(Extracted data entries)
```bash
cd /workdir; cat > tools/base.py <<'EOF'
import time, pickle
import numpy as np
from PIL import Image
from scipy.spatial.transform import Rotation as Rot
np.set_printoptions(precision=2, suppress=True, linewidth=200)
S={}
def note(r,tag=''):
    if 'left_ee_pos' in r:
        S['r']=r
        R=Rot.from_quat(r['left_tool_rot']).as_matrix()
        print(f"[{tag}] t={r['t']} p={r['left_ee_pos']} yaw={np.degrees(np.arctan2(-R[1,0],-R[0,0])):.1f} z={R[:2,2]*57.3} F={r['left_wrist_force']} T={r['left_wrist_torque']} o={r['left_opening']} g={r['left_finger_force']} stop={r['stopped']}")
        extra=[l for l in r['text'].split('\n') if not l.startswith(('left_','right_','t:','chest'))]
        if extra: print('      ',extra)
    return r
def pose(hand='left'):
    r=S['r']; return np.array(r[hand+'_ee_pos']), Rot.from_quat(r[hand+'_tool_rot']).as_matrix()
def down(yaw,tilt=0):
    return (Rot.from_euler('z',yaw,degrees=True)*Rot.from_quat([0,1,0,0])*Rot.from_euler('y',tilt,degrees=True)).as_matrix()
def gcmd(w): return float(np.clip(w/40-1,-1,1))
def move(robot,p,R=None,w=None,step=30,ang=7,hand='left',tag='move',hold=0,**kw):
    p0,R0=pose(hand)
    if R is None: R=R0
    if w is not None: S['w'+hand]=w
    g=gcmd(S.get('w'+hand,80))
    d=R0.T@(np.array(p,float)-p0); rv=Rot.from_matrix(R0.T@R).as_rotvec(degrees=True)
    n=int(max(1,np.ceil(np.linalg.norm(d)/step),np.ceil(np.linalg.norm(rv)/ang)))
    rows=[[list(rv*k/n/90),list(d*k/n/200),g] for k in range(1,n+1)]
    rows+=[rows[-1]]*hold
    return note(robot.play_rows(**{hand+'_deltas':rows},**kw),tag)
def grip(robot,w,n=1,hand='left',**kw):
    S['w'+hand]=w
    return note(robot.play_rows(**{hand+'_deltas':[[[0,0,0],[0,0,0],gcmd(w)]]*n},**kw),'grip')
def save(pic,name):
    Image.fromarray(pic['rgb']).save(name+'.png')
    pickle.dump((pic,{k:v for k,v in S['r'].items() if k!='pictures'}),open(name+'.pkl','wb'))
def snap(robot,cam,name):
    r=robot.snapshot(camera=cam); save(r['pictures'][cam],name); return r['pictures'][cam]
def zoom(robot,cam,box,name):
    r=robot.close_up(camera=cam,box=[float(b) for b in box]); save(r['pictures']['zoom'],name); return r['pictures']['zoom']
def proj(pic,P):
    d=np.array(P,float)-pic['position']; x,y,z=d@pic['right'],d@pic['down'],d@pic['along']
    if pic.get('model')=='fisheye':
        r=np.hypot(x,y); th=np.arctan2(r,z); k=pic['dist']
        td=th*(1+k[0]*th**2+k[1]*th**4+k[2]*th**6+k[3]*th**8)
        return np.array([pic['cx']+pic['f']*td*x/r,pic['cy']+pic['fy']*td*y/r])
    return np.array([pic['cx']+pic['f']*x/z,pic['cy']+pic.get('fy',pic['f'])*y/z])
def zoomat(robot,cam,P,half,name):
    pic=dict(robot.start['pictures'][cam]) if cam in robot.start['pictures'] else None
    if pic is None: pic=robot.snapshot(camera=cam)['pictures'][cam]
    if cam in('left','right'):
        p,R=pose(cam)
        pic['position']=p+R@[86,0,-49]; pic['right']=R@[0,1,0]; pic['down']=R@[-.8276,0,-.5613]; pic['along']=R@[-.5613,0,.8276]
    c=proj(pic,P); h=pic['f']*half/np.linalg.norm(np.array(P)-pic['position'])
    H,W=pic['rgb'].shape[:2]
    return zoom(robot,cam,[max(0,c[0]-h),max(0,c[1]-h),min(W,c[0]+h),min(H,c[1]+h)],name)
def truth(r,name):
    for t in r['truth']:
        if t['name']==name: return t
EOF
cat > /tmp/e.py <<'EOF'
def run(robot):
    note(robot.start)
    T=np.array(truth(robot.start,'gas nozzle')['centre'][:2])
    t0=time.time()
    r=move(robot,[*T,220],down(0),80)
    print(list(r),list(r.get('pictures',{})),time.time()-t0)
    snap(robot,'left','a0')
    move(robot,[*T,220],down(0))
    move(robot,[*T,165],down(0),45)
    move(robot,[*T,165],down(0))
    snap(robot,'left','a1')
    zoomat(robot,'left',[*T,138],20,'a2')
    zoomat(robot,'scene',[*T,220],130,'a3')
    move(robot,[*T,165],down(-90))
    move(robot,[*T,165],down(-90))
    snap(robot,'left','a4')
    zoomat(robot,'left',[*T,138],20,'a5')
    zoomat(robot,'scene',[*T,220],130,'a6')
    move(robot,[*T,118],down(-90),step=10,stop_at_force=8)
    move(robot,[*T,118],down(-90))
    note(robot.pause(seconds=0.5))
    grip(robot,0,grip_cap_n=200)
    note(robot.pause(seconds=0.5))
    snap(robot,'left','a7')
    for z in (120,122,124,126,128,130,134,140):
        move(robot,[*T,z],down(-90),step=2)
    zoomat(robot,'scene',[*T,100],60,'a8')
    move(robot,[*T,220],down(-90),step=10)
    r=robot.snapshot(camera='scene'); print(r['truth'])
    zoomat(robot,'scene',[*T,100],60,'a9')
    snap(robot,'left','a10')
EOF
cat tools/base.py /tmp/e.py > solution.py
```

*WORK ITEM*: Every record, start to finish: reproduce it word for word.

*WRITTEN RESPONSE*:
```bash
cd /workdir; cat > tools/base.py <<'EOF'
import time, pickle
import numpy as np
from PIL import Image
from scipy.spatial.transform import Rotation as Rot
np.set_printoptions(precision=2, suppress=True, linewidth=200)
S={}
def note(r,tag=''):
    if 'left_ee_pos' in r:
        S['r']=r
        R=Rot.from_quat(r['left_tool_rot']).as_matrix()
        print(f"[{tag}] t={r['t']} p={r['left_ee_pos']} yaw={np.degrees(np.arctan2(-R[1,0],-R[0,0])):.1f} z={R[:2,2]*57.3} F={r['left_wrist_force']} T={r['left_wrist_torque']} o={r['left_opening']} g={r['left_finger_force']} stop={r['stopped']}")
        extra=[l for l in r['text'].split('\n') if not l.startswith(('left_','right_','t:','chest'))]
        if extra: print('      ',extra)
    return r
def pose(hand='left'):
    r=S['r']; return np.array(r[hand+'_ee_pos']), Rot.from_quat(r[hand+'_tool_rot']).as_matrix()
def down(yaw,tilt=0):
    return (Rot.from_euler('z',yaw,degrees=True)*Rot.from_quat([0,1,0,0])*Rot.from_euler('y',tilt,degrees=True)).as_matrix()
def gcmd(w): return float(np.clip(w/40-1,-1,1))
def move(robot,p,R=None,w=None,step=30,ang=7,hand='left',tag='move',hold=0,**kw):
    p0,R0=pose(hand)
    if R is None: R=R0
    if w is not None: S['w'+hand]=w
    g=gcmd(S.get('w'+hand,80))
    d=R0.T@(np.array(p,float)-p0); rv=Rot.from_matrix(R0.T@R).as_rotvec(degrees=True)
    n=int(max(1,np.ceil(np.linalg.norm(d)/step),np.ceil(np.linalg.norm(rv)/ang)))
    rows=[[list(rv*k/n/90),list(d*k/n/200),g] for k in range(1,n+1)]
    rows+=[rows[-1]]*hold
    return note(robot.play_rows(**{hand+'_deltas':rows},**kw),tag)
def grip(robot,w,n=1,hand='left',**kw):
    S['w'+hand]=w
    return note(robot.play_rows(**{hand+'_deltas':[[[0,0,0],[0,0,0],gcmd(w)]]*n},**kw),'grip')
def save(pic,name):
    Image.fromarray(pic['rgb']).save(name+'.png')
    pickle.dump((pic,{k:v for k,v in S['r'].items() if k!='pictures'}),open(name+'.pkl','wb'))
def snap(robot,cam,name):
    r=robot.snapshot(camera=cam); save(r['pictures'][cam],name); return r['pictures'][cam]
def zoom(robot,cam,box,name):
    r=robot.close_up(camera=cam,box=[float(b) for b in box]); save(r['pictures']['zoom'],name); return r['pictures']['zoom']
def proj(pic,P):
    d=np.array(P,float)-pic['position']; x,y,z=d@pic['right'],d@pic['down'],d@pic['along']
    if pic.get('model')=='fisheye':
        r=np.hypot(x,y); th=np.arctan2(r,z); k=pic['dist']
        td=th*(1+k[0]*th**2+k[1]*th**4+k[2]*th**6+k[3]*th**8)
        return np.array([pic['cx']+pic['f']*td*x/r,pic['cy']+pic['fy']*td*y/r])
    return np.array([pic['cx']+pic['f']*x/z,pic['cy']+pic.get('fy',pic['f'])*y/z])
def zoomat(robot,cam,P,half,name):
    pic=dict(robot.start['pictures'][cam]) if cam in robot.start['pictures'] else None
    if pic is None: pic=robot.snapshot(camera=cam)['pictures'][cam]
    if cam in('left','right'):
        p,R=pose(cam)
        pic['position']=p+R@[86,0,-49]; pic['right']=R@[0,1,0]; pic['down']=R@[-.8276,0,-.5613]; pic['along']=R@[-.5613,0,.8276]
    c=proj(pic,P); h=pic['f']*half/np.linalg.norm(np.array(P)-pic['position'])
    H,W=pic['rgb'].shape[:2]
    return zoom(robot,cam,[max(0,c[0]-h),max(0,c[1]-h),min(W,c[0]+h),min(H,c[1]+h)],name)
def truth(r,name):
    for t in r['truth']:
        if t['name']==name: return t
EOF
cat > /tmp/e.py <<'EOF'
def run(robot):
    note(robot.start)
    T=np.array(truth(robot.start,'gas nozzle')['centre'][:2])
    t0=time.time()
    r=move(robot,[*T,220],down(0),80)
    print(list(r),list(r.get('pictures',{})),time.time()-t0)
    snap(robot,'left','a0')
    move(robot,[*T,220],down(0))
    move(robot,[*T,165],down(0),45)
    move(robot,[*T,165],down(0))
    snap(robot,'left','a1')
    zoomat(robot,'left',[*T,138],20,'a2')
    zoomat(robot,'scene',[*T,220],130,'a3')
    move(robot,[*T,165],down(-90))
    move(robot,[*T,165],down(-90))
    snap(robot,'left','a4')
    zoomat(robot,'left',[*T,138],20,'a5')
    zoomat(robot,'scene',[*T,220],130,'a6')
    move(robot,[*T,118],down(-90),step=10,stop_at_force=8)
    move(robot,[*T,118],down(-90))
    note(robot.pause(seconds=0.5))
    grip(robot,0,grip_cap_n=200)
    note(robot.pause(seconds=0.5))
    snap(robot,'left','a7')
    for z in (120,122,124,126,128,130,134,140):
        move(robot,[*T,z],down(-90),step=2)
    zoomat(robot,'scene',[*T,100],60,'a8')
    move(robot,[*T,220],down(-90),step=10)
    r=robot.snapshot(camera='scene'); print(r['truth'])
    zoomat(robot,'scene',[*T,100],60,'a9')
    snap(robot,'left','a10')
EOF
cat tools/base.py /tmp/e.py > solution.py
```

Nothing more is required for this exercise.